By Ken DeLaat
“I can almost see it
That dream I'm dreaming
But there's a voice inside my head sayin'
"You'll never reach it"- The Climb, Miley Cyrus song, lyrics by Jessi Leigh Alexander and Jon Clifton Mabe
First, my take on the Park itself.
Way, way, way too many people and equally way too few dining options.
LSC Lil and I visited the canyon briefly circa 1977-8 when we left our jobs, piled our belongings and a black Lab named Molly in a somewhat converted ( a raised bed in the back) Chevy Van and traveled out West until we later returned some time later (no one in the marriage seems to remember the timelines) to settle in our bipeninsular paradise.
As I recall we stayed a night or two in a cabin in the park for about 10 bucks a night and explored the area along with what seemed to be a few hundred others.
The room at a non park hotel was merely a few fins beyond 20 times what was paid back then. Of course that was a tad over 4 decades ago, but people in my age group are always fascinated by the dynamics of inflation so...
And while complaining to Lil about the crush of humanity, she informed me of her chat earlier that day with a guy familiar to GC who spoke to the relative reduction in the crowds due to international travel restrictions.

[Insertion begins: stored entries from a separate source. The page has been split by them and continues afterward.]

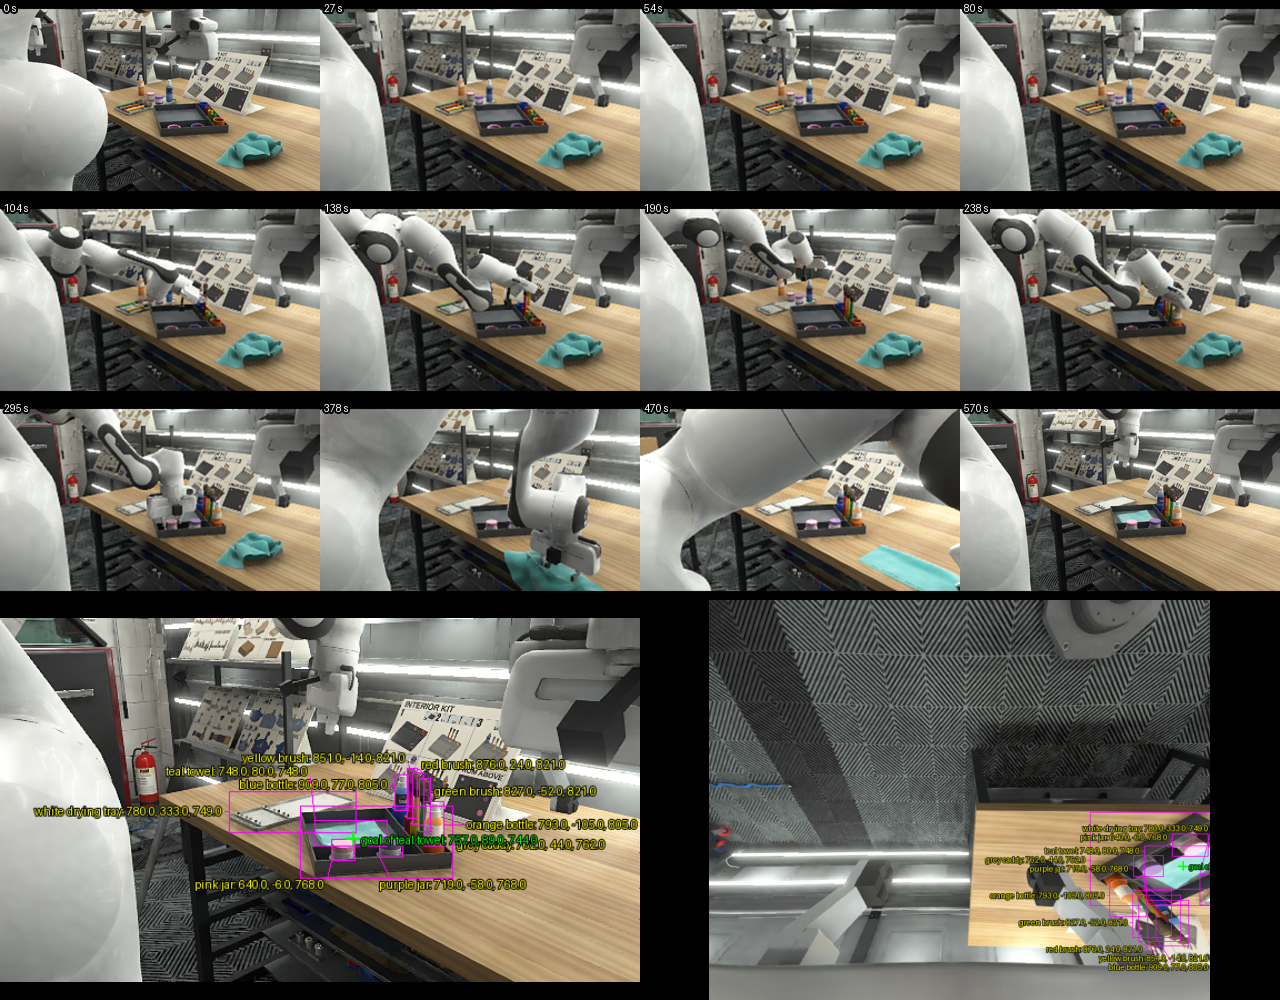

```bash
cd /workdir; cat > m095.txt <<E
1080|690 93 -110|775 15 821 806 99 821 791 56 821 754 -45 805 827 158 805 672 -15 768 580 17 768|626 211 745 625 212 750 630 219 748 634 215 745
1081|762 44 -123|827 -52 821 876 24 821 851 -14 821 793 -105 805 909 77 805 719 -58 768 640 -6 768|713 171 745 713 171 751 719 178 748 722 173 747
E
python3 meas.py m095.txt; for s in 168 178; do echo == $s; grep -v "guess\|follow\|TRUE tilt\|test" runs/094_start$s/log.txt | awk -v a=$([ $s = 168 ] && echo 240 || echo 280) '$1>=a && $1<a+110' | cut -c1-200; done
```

Well, I suppose if one considers inflation with regard to the overnight rates one can surmise that with the population of the planet increasing from 4.2 to 7.8 billion in the years since we last visited more folks are likely to be out and about.
And thank heaven for the bar and grocery store at our end of the park since the other dining options where reservations were likely to be required a few years in advance, the wait for a table ranged from 2-2/12 hours.
I give a lot of credit to the poor folks whose job it was to relay this bad news over and over again eliciting reactions ranging from stunned awareness to hunger-abetted anger. They generally had one of those ‘deer in the headlights’ look to them. With one exception.
We’ll call her Dianne to protect the not so innocent..
You have likely known this person in one form or another. I know I certainly have.
Dianne seemed to absolutely revel in delivering the hope shattering message to those unfortunate enough to encounter her. Armed with a look that dared you to challenge her or even begin to show displeasure she swatted away criticism with a sneering smile that beamed with self righteous authority. One could easily have pictured her saying “What we have here is failure to communicate”
Into the Canyon
Lil has long had a goal of hiking down into the canyon.
“We don’t need to go far, I just want to hike down a ways.”
How far? Like, more than a couple hundred yards? You know there's that whole hike back up thing right?
“Not far. Just as far as you want to go. How’s that?”
“Not an inch farther.”
Knowing this was coming a couple months beforehand most would begin a rather rigorous regimen of preparation to make the upcoming hike more doable.
My prep for the Canyon hike was an occasional stroll around the lake near N3 World Headquarters.
It wasn’t enough.
Not nearly enough.
We got to the trailhead and peered down to where the trail made the first switchback.
It looked steep.
And far more narrow than I imagined.
Just as far as I feel like going, right?
“Yes. Though I might want to go farther”
I didn’t like the sound of that because I knew above all I was not about to have her continue down what looked like a daunting trail alone. I couldn’t bear to be That Guy.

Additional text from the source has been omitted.